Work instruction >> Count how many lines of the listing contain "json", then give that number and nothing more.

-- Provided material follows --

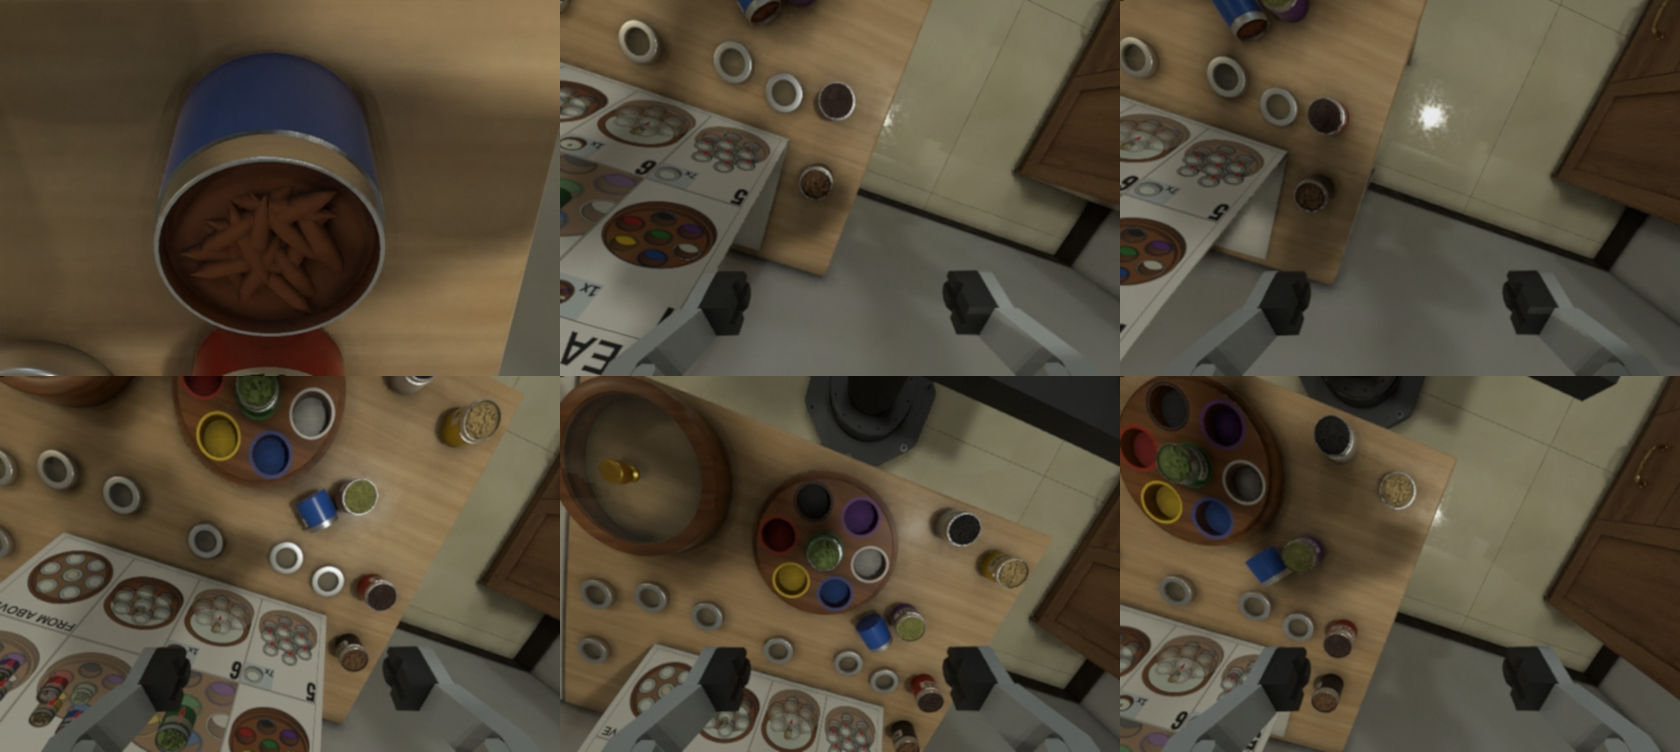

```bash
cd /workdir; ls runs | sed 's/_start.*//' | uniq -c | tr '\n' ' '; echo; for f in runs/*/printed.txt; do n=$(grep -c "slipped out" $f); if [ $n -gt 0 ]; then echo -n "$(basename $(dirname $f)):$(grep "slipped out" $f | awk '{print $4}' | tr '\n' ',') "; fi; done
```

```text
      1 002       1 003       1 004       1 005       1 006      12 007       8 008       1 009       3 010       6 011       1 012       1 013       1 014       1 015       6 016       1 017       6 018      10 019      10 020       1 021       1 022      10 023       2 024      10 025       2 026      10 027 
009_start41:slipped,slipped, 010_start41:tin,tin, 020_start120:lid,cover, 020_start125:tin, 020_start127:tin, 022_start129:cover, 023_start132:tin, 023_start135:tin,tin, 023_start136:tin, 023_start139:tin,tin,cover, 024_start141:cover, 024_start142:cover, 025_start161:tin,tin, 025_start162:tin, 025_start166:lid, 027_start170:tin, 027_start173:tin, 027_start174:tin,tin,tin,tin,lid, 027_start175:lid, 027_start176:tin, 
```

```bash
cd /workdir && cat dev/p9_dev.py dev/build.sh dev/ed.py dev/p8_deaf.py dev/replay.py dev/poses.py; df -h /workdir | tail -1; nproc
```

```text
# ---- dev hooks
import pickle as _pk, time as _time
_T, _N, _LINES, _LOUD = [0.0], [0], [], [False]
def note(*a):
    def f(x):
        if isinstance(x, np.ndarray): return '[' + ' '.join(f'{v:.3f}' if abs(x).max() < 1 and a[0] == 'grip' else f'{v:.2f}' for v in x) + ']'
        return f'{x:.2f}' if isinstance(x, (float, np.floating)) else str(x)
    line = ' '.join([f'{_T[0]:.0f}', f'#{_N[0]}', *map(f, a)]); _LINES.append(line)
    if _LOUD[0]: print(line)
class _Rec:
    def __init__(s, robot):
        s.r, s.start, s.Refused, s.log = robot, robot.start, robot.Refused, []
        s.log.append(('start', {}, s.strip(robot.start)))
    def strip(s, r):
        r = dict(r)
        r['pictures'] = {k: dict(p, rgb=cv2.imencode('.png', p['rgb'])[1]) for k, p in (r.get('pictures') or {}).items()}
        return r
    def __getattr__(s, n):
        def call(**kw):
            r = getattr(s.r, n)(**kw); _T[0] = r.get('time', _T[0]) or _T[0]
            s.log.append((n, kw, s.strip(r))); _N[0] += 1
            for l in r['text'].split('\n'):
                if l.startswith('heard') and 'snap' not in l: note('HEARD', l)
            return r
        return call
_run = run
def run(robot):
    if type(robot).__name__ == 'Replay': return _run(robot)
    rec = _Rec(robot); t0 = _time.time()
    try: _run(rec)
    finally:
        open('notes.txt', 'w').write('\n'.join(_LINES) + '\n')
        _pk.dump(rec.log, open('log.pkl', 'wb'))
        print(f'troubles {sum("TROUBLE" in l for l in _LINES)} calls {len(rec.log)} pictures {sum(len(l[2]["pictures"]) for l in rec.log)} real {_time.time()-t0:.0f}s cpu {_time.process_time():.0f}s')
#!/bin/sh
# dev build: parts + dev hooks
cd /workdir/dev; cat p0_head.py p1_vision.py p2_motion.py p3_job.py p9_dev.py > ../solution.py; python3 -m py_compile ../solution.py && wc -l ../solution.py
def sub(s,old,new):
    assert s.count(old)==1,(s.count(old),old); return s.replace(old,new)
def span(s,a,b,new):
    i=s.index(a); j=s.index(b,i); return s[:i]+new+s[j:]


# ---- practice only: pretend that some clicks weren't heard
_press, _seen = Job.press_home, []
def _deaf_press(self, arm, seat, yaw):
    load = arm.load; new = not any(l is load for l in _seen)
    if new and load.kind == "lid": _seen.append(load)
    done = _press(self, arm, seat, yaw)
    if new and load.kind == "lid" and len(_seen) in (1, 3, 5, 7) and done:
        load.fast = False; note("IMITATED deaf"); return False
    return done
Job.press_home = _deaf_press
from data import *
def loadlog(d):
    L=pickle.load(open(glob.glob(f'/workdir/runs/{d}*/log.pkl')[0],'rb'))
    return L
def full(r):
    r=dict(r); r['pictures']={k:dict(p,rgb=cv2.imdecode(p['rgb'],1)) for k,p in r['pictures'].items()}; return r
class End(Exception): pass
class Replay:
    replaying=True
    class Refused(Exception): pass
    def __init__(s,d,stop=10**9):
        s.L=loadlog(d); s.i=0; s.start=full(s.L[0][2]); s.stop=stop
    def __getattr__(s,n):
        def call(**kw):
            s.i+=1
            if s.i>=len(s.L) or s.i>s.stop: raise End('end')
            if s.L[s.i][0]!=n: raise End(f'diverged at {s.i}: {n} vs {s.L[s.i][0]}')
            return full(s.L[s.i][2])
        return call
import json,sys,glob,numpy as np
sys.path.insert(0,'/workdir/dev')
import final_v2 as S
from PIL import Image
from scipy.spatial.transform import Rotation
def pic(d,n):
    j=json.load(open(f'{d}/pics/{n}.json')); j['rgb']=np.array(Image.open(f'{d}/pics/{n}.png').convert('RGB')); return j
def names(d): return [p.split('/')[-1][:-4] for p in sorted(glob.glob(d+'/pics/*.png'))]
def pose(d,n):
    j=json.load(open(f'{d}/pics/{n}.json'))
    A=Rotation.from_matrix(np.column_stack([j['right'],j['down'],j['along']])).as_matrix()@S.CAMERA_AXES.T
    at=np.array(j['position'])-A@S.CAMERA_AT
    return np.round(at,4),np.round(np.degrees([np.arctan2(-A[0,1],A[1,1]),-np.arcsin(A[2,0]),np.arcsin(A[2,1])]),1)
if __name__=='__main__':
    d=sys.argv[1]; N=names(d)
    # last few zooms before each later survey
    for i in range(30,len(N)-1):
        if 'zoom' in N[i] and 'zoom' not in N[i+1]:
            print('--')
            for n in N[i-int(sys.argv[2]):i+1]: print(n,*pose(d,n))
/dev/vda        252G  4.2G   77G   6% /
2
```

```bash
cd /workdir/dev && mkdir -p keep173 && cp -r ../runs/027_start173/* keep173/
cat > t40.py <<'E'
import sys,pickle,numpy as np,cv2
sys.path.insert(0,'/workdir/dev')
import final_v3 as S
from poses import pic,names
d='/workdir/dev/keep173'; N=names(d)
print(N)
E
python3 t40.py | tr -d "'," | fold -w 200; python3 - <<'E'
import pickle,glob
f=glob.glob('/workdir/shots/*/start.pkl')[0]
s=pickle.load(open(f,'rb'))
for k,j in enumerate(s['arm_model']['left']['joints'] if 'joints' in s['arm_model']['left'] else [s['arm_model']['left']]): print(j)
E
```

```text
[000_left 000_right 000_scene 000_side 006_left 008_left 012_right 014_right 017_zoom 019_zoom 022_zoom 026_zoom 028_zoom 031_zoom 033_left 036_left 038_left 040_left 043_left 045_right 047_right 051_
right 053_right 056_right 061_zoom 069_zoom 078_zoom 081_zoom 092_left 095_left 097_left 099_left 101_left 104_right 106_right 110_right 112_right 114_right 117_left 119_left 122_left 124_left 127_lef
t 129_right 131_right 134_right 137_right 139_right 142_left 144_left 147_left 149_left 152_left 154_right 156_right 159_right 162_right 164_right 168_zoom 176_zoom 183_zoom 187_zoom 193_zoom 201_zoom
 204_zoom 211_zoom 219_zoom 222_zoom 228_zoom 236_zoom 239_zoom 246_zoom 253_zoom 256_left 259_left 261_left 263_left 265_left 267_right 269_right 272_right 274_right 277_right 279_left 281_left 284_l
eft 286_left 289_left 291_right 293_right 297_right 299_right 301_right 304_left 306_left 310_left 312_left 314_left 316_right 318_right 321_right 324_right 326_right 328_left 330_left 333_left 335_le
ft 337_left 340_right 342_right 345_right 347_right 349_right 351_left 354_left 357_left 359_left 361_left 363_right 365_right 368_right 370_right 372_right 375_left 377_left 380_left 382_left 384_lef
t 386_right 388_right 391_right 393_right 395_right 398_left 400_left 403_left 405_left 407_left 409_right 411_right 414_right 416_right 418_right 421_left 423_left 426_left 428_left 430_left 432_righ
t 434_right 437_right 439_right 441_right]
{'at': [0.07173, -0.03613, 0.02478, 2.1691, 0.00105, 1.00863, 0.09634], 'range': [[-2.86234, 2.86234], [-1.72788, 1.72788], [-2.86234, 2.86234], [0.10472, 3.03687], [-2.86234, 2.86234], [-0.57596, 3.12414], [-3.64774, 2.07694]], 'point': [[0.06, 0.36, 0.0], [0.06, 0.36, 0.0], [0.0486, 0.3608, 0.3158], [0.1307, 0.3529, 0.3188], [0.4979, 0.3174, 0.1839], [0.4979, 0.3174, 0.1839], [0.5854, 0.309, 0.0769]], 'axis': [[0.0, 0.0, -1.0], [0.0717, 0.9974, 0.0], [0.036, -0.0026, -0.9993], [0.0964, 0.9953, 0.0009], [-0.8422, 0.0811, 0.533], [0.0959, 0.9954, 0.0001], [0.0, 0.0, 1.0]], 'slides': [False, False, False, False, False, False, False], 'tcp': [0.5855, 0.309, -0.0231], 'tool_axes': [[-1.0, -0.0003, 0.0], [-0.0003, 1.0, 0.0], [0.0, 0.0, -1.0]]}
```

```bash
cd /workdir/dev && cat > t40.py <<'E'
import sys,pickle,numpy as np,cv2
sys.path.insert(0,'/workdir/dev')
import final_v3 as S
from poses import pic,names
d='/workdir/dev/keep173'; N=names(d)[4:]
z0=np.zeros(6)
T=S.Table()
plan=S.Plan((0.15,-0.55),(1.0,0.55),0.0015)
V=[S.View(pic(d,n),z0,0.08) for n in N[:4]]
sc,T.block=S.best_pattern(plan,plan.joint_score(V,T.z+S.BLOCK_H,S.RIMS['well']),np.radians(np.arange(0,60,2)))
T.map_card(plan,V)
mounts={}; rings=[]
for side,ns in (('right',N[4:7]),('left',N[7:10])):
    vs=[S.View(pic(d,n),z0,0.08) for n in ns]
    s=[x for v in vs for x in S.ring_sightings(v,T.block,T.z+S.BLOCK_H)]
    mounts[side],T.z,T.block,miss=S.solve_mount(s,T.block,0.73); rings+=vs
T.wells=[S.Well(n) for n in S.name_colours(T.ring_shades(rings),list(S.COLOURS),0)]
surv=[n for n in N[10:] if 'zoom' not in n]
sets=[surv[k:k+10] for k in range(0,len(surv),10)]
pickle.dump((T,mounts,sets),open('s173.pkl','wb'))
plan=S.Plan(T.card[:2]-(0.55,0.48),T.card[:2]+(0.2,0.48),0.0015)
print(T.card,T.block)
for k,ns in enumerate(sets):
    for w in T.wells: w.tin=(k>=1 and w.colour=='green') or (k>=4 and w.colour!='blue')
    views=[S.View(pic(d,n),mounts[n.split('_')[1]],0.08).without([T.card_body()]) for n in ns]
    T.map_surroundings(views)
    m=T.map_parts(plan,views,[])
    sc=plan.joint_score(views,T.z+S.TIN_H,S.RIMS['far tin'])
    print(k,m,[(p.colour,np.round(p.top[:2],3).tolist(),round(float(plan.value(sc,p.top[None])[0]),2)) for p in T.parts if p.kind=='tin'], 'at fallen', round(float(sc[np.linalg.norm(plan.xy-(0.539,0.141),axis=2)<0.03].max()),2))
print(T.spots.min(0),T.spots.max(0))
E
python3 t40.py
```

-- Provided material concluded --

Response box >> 3